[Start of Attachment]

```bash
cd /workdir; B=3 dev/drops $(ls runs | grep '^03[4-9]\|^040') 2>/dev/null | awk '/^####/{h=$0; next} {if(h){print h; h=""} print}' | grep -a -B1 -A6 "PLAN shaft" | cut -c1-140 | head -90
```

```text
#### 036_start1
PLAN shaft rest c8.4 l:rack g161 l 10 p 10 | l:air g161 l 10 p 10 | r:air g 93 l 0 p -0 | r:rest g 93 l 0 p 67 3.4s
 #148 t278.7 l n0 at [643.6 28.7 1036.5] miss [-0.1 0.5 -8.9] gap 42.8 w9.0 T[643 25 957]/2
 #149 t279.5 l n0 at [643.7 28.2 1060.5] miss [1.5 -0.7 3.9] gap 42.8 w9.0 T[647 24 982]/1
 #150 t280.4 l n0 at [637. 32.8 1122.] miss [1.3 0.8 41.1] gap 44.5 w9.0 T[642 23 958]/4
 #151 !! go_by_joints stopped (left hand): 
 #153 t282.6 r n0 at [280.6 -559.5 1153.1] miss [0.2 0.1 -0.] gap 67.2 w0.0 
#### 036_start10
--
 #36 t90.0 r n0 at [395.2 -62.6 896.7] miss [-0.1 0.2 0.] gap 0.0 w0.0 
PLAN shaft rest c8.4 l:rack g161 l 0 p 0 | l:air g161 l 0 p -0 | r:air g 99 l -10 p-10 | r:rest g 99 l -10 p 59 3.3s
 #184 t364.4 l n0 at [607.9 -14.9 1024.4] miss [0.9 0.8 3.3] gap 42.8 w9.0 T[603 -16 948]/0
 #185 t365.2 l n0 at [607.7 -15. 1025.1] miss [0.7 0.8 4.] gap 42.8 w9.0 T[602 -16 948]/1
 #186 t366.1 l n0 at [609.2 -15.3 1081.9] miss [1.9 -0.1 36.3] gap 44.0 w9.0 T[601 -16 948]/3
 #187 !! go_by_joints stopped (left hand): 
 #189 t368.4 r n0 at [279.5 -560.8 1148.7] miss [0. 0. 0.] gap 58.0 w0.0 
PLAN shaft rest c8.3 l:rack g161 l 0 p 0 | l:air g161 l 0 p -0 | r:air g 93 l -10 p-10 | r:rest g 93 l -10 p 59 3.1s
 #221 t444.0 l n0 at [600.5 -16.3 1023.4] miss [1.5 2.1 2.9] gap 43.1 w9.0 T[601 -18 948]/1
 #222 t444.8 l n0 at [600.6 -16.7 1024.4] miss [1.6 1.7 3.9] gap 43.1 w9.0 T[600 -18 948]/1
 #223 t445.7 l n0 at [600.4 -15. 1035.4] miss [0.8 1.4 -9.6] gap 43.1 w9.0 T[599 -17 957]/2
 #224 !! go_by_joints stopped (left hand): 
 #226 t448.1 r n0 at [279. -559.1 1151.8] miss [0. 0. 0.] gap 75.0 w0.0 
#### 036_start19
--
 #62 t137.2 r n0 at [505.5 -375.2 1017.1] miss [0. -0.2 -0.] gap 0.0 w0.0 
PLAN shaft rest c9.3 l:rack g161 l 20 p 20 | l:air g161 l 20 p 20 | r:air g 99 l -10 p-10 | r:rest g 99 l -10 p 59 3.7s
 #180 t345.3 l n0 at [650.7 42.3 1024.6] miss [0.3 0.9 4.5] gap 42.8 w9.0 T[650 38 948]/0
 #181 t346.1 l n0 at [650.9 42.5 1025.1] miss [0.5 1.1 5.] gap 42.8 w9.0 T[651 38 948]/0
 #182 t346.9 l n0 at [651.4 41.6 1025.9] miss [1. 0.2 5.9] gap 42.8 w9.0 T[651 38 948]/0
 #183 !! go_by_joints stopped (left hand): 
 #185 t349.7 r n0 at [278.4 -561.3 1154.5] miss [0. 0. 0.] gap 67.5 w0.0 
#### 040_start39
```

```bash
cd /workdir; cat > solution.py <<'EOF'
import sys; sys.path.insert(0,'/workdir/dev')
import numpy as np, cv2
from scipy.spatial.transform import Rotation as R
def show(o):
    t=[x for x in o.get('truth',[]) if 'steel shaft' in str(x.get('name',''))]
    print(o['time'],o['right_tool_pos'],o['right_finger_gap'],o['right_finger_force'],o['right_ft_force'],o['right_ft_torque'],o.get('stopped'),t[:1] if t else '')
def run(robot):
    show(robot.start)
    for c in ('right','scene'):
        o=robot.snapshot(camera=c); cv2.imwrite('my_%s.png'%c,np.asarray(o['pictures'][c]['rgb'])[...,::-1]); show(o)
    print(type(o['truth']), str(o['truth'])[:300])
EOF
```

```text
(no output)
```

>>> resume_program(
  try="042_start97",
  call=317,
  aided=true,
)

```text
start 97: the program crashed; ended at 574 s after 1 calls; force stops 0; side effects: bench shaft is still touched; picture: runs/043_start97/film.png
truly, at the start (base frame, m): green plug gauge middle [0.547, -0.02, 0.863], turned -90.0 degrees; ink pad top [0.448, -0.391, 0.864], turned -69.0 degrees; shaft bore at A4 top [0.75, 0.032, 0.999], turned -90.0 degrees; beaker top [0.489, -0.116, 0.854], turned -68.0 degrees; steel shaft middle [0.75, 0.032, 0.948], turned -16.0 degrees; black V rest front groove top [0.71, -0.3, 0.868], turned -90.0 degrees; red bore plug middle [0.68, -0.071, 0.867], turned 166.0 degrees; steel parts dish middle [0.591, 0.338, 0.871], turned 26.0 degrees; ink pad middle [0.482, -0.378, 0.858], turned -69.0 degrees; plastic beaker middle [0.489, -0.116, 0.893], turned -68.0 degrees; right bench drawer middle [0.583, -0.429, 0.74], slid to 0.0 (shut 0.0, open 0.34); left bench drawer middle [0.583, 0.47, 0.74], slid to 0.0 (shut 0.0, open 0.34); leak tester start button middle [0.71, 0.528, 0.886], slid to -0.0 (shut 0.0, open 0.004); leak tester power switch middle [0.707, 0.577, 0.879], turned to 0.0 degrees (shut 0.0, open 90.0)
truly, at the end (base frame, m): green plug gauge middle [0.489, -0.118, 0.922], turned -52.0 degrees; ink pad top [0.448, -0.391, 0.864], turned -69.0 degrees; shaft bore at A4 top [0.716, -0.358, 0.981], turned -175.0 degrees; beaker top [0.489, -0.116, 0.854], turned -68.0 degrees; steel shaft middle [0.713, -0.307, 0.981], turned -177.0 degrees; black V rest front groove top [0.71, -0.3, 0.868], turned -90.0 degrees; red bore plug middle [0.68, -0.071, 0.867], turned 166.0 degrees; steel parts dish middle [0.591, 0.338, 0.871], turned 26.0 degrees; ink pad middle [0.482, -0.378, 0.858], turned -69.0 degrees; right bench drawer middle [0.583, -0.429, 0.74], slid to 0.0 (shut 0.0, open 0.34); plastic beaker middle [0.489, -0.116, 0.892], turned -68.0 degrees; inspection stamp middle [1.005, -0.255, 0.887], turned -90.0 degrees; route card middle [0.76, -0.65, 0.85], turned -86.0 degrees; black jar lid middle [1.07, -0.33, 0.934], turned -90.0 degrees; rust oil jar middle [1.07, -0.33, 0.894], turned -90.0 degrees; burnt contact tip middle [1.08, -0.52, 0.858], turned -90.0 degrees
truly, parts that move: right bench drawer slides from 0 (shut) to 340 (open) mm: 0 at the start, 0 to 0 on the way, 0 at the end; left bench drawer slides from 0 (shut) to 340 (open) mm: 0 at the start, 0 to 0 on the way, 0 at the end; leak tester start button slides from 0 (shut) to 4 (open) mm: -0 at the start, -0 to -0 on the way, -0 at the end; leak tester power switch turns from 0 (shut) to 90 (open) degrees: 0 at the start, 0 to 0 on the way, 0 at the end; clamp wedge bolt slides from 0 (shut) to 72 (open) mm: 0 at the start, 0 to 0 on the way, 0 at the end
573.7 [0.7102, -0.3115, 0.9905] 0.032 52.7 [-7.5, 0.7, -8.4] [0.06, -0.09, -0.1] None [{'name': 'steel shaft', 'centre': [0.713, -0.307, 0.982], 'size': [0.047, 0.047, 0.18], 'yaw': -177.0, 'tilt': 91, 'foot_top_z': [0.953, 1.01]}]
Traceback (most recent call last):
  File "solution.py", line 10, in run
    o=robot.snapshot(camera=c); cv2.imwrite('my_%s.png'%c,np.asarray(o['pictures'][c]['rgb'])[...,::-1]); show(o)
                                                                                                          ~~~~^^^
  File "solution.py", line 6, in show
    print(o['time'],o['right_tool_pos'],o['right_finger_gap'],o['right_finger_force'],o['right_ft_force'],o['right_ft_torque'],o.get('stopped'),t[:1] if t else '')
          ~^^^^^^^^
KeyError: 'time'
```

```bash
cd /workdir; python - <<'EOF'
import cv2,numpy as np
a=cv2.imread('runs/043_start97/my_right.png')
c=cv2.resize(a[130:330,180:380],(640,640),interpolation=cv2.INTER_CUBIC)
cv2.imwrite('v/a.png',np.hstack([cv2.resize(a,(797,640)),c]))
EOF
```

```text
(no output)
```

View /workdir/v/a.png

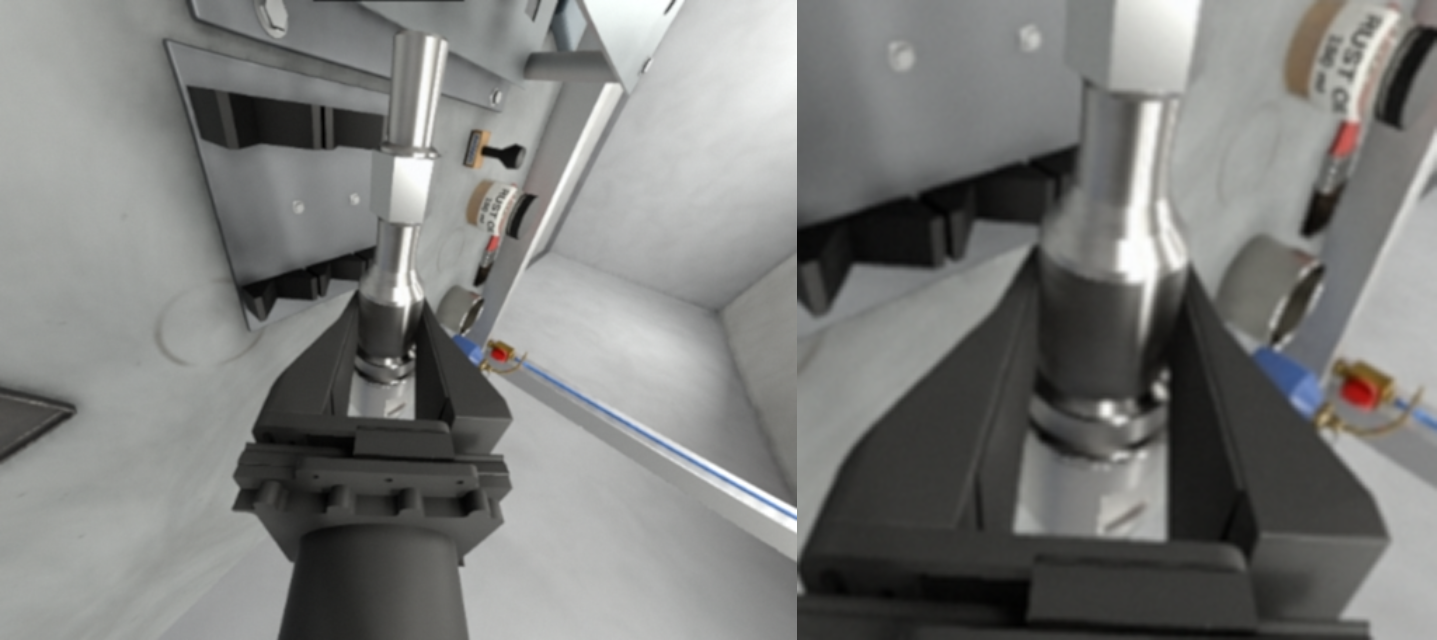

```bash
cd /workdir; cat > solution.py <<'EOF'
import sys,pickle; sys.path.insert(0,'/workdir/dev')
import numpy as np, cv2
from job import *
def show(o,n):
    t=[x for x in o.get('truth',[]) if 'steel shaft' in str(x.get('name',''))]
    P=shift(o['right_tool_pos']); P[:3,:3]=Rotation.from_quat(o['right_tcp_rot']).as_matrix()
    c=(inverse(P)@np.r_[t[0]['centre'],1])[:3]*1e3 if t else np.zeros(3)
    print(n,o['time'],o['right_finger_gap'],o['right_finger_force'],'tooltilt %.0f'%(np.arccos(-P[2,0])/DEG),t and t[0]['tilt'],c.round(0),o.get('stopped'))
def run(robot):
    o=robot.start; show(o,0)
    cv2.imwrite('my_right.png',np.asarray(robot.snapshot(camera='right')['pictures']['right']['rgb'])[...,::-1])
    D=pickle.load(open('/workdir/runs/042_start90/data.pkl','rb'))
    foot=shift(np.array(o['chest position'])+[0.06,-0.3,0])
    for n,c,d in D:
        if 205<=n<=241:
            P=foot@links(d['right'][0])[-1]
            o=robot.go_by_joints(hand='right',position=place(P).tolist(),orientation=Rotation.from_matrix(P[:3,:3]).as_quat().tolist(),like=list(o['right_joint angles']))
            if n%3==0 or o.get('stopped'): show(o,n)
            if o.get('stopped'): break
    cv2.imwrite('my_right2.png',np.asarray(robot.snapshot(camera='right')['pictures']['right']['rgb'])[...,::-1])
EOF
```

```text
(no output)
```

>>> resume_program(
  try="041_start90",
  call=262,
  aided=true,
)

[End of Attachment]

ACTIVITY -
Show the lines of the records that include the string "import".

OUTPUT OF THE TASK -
import sys; sys.path.insert(0,'/workdir/dev')
import numpy as np, cv2
from scipy.spatial.transform import Rotation as R
import cv2,numpy as np
import sys,pickle; sys.path.insert(0,'/workdir/dev')
import numpy as np, cv2
from job import *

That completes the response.